В следующий момент он распечатал бутылку красного вина и, плеснув в чашку рубиновой жидкости, протянул ее мне.
— Отметим… наш полет.
— Мне не надо, спасибо, — сказала я, нервничая с каждым мгновением все больше и больше. Интересно, каким становился Натаниэль, когда выпивал? Я подумала о том, как вел себя отец, когда бывал пьяным, и мысленно взмолилась, чтобы Натаниэль лучше справлялся с опьянением.
— Тогда воды. — Он взял в руки кувшин и налил мне в чашку немного воды. Я взяла у него чашку дрожащими руками, прилагая неимоверные усилия, чтобы не расплескать воду.
— Натаниэль…
— Мисс Джеймс…
Он поставил свою чашку на одеяло.
— Полагаю, я должен принести вам свои извинения. У меня не было никакого права на подобную вольность. Вы привлекательная молодая женщина, мисс Джеймс…
— Вам не нужно извиняться, Натаниэль, — ответила я, весьма тронутая его вниманием к моим чувствам.
— Признаюсь, я испытываю к вам не совсем… не совсем целомудренные чувства. Я многое повидал на своем веку… наслаждался ласками многих женщин вашей профессии… — Он закашлялся.
Представив, что он, должно быть, думал… и ощущал… я почувствовала, как лицо мое заливает краска.
— Я тут размышлял над вашим будущим, — продолжал он.
— Моим будущим? — Я с трудом сглотнула. Все происходило что-то уж слишком быстро — для одного-единственного поцелуя.
Он посмотрел на меня так, словно прочел мои мысли.
— Естественно, вам понадобится какое-то время, чтобы привыкнуть. Поначалу ваша новая жизнь возможно покажется вам до некоторой степени менее… вольной. Я нахожу, что вы привыкли говорить обо всем откровенно там, откуда вы пришли.
— Согласна, — я кивнула, понимая, куда он клонит.
Он откусил от бутерброда с ветчиной и долго медленно жевал, прежде чем проглотить. Я заставила себя съесть кусок сыра, но нервы мои были до такой степени напряжены, что я не ощутила никакого вкуса.

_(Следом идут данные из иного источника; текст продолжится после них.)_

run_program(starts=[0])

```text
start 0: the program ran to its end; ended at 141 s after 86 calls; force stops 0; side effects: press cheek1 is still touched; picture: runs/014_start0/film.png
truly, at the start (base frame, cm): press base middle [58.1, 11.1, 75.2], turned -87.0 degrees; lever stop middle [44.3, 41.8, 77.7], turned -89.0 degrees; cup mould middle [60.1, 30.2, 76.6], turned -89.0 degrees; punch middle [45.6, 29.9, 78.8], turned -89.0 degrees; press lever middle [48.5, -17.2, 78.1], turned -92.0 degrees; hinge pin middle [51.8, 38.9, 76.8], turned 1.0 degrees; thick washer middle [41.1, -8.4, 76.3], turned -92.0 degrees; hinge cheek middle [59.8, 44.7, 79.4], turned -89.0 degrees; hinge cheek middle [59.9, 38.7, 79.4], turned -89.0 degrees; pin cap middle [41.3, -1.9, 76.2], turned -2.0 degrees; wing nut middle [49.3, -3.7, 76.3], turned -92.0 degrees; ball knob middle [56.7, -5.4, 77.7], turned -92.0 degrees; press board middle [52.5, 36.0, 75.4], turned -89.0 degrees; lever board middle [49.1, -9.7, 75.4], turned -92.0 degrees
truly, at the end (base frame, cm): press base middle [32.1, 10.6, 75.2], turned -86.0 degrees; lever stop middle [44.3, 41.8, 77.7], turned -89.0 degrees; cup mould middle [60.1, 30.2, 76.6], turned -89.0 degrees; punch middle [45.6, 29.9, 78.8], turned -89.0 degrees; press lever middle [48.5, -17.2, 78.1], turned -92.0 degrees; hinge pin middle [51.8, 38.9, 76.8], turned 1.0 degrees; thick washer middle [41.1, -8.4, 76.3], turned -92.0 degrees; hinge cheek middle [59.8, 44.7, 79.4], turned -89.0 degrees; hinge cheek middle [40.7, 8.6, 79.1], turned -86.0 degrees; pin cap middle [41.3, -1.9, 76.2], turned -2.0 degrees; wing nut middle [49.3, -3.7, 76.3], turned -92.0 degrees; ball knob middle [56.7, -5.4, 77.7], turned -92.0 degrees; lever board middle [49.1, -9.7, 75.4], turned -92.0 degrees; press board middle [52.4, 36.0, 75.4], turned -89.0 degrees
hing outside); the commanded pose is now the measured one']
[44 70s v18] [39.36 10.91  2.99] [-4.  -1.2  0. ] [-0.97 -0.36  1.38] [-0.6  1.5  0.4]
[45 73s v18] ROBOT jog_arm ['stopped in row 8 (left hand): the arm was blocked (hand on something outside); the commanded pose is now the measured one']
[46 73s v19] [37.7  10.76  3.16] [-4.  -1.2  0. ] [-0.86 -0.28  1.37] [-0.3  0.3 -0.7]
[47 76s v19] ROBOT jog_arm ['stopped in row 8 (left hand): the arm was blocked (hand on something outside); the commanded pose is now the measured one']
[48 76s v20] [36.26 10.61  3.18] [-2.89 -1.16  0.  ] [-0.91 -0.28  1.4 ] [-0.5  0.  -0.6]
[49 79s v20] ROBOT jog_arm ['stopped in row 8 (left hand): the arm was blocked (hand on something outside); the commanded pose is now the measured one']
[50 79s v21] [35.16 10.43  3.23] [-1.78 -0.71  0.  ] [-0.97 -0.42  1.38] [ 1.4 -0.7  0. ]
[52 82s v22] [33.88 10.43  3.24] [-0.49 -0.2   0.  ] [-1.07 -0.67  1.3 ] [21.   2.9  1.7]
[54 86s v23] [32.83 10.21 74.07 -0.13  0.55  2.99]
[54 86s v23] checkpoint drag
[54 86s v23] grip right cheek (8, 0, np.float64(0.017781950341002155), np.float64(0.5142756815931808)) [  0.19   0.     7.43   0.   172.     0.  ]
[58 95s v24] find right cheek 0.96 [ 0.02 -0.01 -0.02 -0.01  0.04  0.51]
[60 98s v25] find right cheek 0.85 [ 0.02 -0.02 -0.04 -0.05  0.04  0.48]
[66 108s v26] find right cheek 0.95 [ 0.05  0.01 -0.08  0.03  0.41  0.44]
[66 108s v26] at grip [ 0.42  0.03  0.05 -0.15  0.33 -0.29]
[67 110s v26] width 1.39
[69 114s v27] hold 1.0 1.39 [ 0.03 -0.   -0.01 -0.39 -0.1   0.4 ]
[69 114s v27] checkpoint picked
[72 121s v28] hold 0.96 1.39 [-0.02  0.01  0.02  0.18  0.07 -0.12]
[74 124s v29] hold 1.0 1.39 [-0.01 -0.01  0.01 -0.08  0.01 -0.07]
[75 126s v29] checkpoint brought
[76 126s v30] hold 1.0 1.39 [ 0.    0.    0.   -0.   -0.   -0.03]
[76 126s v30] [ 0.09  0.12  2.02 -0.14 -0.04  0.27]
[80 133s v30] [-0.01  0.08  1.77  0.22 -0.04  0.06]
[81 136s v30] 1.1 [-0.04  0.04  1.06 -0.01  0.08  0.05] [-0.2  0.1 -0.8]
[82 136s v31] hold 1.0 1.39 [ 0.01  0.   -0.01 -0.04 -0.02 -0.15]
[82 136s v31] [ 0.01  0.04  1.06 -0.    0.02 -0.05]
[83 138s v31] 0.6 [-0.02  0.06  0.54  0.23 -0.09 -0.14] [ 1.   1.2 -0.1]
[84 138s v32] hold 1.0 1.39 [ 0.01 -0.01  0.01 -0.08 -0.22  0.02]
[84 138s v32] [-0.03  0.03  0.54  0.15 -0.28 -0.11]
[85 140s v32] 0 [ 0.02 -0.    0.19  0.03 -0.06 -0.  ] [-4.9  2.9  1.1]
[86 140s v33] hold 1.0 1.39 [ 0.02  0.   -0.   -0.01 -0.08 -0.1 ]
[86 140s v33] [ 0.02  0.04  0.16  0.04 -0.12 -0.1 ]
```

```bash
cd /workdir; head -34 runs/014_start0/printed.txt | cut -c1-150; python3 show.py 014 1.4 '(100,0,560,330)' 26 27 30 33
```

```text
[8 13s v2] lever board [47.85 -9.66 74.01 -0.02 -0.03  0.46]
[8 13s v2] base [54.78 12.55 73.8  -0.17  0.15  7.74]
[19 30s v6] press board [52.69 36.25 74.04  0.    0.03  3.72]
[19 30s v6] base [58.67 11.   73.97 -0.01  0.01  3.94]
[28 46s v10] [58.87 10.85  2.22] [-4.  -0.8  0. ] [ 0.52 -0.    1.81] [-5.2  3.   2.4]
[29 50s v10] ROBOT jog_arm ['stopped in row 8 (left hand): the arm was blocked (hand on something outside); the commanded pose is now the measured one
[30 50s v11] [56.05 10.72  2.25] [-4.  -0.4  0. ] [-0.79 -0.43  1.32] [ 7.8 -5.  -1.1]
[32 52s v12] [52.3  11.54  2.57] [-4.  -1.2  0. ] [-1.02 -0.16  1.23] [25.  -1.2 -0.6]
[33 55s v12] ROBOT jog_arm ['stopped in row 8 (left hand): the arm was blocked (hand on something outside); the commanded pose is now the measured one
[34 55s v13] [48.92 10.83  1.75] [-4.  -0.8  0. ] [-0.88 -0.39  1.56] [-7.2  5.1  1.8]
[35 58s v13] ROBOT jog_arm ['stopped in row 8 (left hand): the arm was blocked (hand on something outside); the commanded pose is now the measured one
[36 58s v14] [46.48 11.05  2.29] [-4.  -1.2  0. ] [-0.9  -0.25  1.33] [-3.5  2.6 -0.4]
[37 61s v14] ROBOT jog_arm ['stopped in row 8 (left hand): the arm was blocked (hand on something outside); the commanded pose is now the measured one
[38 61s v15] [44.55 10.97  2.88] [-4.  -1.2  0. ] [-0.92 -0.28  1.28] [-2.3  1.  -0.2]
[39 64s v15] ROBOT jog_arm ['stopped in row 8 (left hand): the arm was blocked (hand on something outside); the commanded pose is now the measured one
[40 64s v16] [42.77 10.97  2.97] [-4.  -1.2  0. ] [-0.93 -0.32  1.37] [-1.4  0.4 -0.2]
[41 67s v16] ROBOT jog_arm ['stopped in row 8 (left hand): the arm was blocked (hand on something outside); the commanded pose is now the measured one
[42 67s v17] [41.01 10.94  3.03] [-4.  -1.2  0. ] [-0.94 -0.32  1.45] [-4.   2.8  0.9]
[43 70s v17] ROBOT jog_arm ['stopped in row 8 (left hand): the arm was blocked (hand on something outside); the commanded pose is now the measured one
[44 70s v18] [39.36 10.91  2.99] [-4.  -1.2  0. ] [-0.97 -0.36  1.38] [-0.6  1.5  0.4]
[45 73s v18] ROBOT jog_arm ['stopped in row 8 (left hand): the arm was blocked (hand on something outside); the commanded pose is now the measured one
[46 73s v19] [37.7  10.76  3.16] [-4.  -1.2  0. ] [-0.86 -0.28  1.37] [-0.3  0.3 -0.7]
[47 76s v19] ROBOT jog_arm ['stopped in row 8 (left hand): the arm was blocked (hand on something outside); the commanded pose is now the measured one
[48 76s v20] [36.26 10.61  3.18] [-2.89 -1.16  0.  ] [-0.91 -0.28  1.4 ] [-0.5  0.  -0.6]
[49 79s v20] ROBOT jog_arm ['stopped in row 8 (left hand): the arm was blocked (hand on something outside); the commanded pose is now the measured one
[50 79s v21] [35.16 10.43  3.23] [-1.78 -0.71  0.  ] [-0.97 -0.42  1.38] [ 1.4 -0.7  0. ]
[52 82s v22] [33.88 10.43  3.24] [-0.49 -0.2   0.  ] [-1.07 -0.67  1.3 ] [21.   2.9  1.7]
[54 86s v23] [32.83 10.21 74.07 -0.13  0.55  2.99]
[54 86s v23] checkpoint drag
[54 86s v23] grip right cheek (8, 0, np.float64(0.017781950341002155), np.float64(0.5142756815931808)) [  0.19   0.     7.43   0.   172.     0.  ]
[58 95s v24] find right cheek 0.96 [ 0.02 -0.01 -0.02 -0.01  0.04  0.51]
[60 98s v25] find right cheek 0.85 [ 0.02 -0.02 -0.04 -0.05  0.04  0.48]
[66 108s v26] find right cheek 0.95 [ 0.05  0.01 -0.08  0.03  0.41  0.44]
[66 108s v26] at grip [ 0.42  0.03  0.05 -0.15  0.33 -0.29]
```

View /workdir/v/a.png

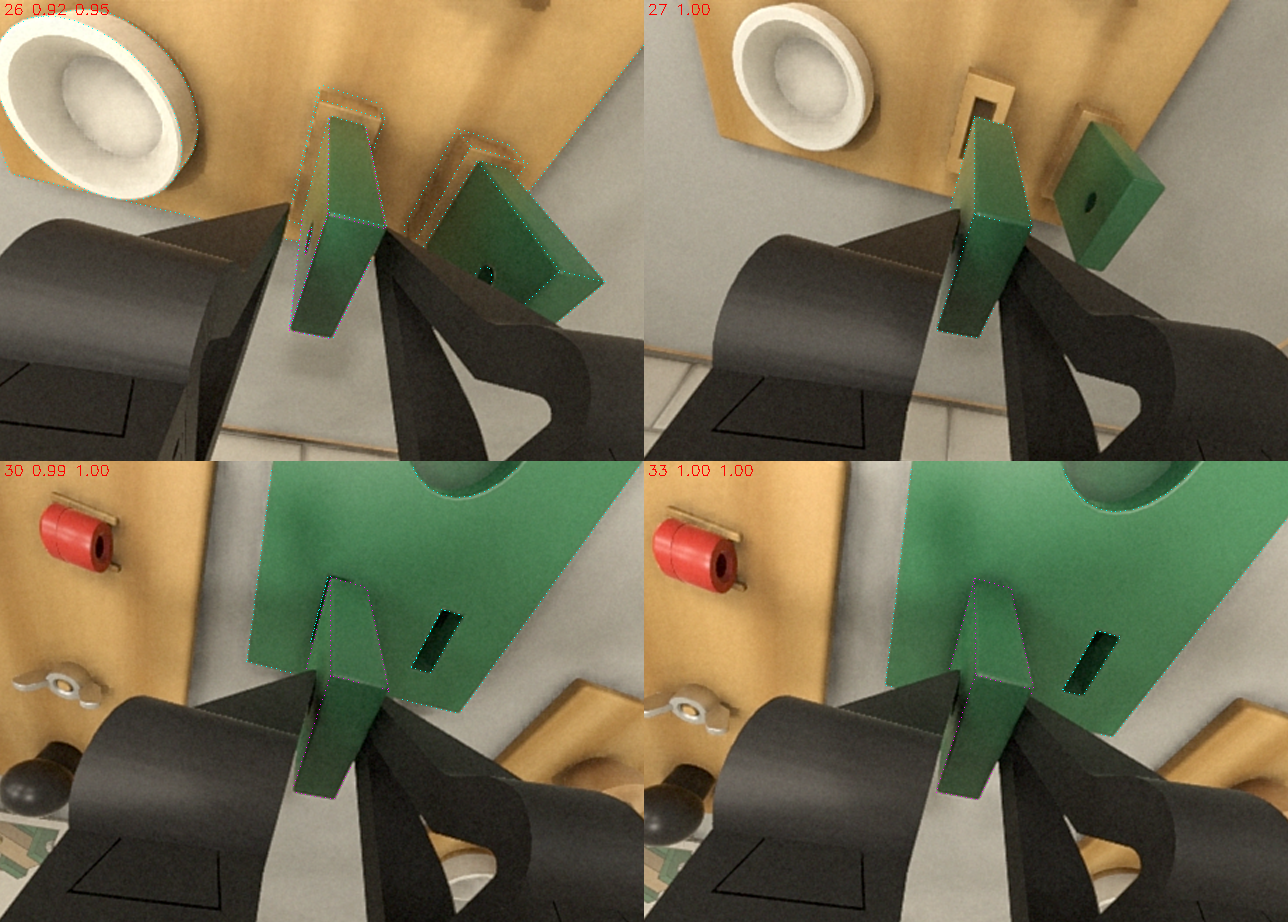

— Я был с вами откровенен в отношении своих чувств к вам, — сказал он, внося еще большее смятение в мою душу пронизывающим взглядом своих темных глаз. — Тогда как вы почти ничего не рассказали мне о себе. Я не могу не задаваться вопросом, в какой семье вы выросли. Вы как-то сказали мне, что знаете каково это — потерять тех, кого любишь. Так значит вы сирота?
— Нет, — ответила я, со страхом думая о том, как он отреагирует, узнав, что в роду у меня было полно актеров и актрис. — Видите ли, мой отец — спившийся актер, а мама актриса, то есть она является таковой, когда может найти работу в каком-нибудь театре. Но они вполне живы — во всяком случае, были живы, когда я видела их в последний раз. — Я с трудом сглотнула, вспомнив о землетрясении.
На виске у него запульсировала жилка.
— Семья актеров… неудивительно, что ты стала падшей женщиной, — пробормотал он себе под нос, явно вспомнив Джессику. — Выходит, они заставили вас торговать собой?
— Нет! Конечно же нет!
— А как насчет вашего брата? Если он мог позволить себе такую дорогую игрушку, как аэроплан, то несомненно был в состоянии позаботиться и о сестре.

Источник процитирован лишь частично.